Antara Piala Dunia, Defisit Neraca, dan Harga-Harga
A
A
A
Hizkia Respatiadi
Kepala Bidang Riset di Center for Indonesian Policy Studies
RETORIKA neraca perdagangan yang defisit kerap ditakuti. Padahal, tidak selamanya defisit neraca berdampak negatif. Bagi negara berkembang seperti Indonesia, justru defisit neraca dapat menjadi jalan agar perdagangan internasional turut andil dalam menurunkan harga-harga. Hal ini termasuk bahan makanan di mana harganya di Indonesia cenderung lebih mahal daripada di negara-negara tetangga.
Seandainya saja pemenang Piala Dunia 2018 ditentukan oleh neraca perdagangan, maka seharusnya Eden Hazard dan kawan-kawan dari Belgia yang menjadi juara. Bank Dunia mencatat rata-rata neraca perdagangan Belgia selama 2012-2016 surplus 4,64%, yang jumlah ekspornya melebihi jumlah impornya. Sebaliknya, neraca perdagangan Inggris tercatat defisit sebesar -36,77%, senasib dengan Prancis dan Kroasia yang mengalami defisit masing-masing sebesar -16,66% dan -65,15%.
Indonesia memang masih jauh dari asa berpartisipasi di Piala Dunia.
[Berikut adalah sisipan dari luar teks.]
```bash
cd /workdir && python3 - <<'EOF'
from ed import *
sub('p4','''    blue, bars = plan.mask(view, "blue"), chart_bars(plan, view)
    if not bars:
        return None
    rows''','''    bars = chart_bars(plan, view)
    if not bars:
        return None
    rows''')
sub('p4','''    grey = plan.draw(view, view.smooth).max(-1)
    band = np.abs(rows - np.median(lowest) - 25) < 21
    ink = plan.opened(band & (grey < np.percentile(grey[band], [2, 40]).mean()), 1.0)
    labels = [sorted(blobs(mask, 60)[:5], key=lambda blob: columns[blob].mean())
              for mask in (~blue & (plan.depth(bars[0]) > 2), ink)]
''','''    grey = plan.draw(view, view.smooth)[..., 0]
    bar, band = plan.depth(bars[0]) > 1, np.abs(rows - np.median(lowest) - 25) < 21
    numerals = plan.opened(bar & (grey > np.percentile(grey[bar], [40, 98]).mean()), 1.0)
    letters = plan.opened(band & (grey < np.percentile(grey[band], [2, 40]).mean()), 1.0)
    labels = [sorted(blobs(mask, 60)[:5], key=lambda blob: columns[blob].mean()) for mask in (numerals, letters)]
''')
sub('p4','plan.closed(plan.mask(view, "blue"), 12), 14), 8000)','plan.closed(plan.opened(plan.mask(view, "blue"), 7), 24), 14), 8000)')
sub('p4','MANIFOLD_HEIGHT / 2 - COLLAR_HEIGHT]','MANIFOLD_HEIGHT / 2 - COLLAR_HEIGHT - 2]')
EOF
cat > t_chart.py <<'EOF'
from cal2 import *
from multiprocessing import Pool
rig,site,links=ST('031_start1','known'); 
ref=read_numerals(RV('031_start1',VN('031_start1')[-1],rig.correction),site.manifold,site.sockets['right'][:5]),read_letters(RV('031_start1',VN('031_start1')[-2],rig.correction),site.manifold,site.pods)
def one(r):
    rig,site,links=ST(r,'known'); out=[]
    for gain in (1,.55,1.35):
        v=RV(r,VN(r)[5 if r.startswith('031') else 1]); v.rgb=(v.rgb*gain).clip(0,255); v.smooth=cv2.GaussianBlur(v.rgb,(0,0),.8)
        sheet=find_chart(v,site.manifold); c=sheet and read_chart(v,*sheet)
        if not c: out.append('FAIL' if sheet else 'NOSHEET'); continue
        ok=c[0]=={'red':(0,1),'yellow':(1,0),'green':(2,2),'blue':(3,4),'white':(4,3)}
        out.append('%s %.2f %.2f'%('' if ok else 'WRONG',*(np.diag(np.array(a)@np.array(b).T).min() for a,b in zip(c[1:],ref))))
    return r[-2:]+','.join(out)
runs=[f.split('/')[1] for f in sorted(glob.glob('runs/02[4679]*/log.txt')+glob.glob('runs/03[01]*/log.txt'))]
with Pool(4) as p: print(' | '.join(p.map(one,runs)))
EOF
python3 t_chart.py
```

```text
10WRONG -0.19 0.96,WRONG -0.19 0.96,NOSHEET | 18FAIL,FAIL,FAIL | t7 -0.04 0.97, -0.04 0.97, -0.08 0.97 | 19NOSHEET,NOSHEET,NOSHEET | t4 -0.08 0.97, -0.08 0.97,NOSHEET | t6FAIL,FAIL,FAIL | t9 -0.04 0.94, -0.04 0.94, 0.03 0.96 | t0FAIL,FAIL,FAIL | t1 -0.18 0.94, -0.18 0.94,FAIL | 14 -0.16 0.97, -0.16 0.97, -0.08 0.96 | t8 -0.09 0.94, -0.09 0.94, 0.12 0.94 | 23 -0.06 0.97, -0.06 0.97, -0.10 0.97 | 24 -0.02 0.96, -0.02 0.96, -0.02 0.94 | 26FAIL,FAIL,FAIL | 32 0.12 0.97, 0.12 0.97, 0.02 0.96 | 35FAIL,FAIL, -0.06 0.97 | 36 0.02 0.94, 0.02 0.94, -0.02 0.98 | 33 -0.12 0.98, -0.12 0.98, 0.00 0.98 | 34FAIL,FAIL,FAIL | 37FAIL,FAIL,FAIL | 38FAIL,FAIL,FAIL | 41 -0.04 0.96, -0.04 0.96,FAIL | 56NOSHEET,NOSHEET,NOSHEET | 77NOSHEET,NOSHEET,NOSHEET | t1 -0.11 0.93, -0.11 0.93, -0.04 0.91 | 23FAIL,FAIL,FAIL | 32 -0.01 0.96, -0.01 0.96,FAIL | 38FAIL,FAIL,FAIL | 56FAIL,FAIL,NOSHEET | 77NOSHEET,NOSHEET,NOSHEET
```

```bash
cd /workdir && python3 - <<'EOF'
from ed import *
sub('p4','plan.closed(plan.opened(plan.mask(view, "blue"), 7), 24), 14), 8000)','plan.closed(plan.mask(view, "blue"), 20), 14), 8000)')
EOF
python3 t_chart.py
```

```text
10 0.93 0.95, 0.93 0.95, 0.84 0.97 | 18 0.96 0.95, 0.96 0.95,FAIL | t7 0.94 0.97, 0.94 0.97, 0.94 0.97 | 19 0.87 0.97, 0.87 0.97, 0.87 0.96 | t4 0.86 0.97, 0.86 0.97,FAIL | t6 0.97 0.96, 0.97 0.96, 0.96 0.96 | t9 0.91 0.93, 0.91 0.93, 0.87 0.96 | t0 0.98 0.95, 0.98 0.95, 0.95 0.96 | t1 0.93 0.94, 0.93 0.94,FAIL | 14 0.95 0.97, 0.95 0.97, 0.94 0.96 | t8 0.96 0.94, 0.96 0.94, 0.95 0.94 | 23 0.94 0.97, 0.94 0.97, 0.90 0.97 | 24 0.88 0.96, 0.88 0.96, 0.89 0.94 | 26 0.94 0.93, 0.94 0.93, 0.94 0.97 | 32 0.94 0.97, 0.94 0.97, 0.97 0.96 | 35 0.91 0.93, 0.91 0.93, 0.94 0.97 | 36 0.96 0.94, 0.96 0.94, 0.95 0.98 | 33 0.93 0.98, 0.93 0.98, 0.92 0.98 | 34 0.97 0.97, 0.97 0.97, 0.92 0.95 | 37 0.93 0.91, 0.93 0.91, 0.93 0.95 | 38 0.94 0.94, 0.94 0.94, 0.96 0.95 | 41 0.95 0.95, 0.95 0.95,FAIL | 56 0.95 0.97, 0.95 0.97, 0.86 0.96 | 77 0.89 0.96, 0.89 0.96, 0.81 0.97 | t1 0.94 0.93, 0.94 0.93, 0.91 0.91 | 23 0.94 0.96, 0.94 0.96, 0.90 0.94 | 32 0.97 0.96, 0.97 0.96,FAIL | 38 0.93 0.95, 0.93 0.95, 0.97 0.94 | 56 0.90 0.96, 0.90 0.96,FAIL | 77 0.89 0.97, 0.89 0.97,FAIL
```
Tapi jika bicara neraca perdagangan, sebenarnya Indonesia memiliki kesamaan dengan keempat negara yang disebutkan di atas. Secara keseluruhan, rata-rata neraca Indonesia sejak 2012-2016 sama dengan Belgia, yaitu mencapai surplus—meski dalam persentase yang lebih kecil—sebesar 1,02%. Namun jika kita lihat dari neraca untuk produk pangan, neraca Indonesia sebenarnya bernasib sama dengan Inggris, Kroasia, dan Prancis—tiga negara semifinalis Piala Dunia lainnya, yaitu defisit hingga sebesar -18,26%.
Apakah defisit neraca itu adalah sesuatu yang buruk? Jika kita tanyakan ini kepada Presiden Amerika Serikat Donald Trump, tentu jawabannya adalah “ya”. Bahkan, Amerika Serikat sudah mulai melakukan perang dagang dengan China yang mana kedua negara saling mengenakan tarif impor yang tinggi terhadap satu sama lain. Kini Negeri Paman Sam mulai melirik Indonesia sebagai sasaran berikutnya, karena defisit neraca Amerika Serikat terhadap negara kita yang rata-rata mencapai 44,98% selama 2012-2016.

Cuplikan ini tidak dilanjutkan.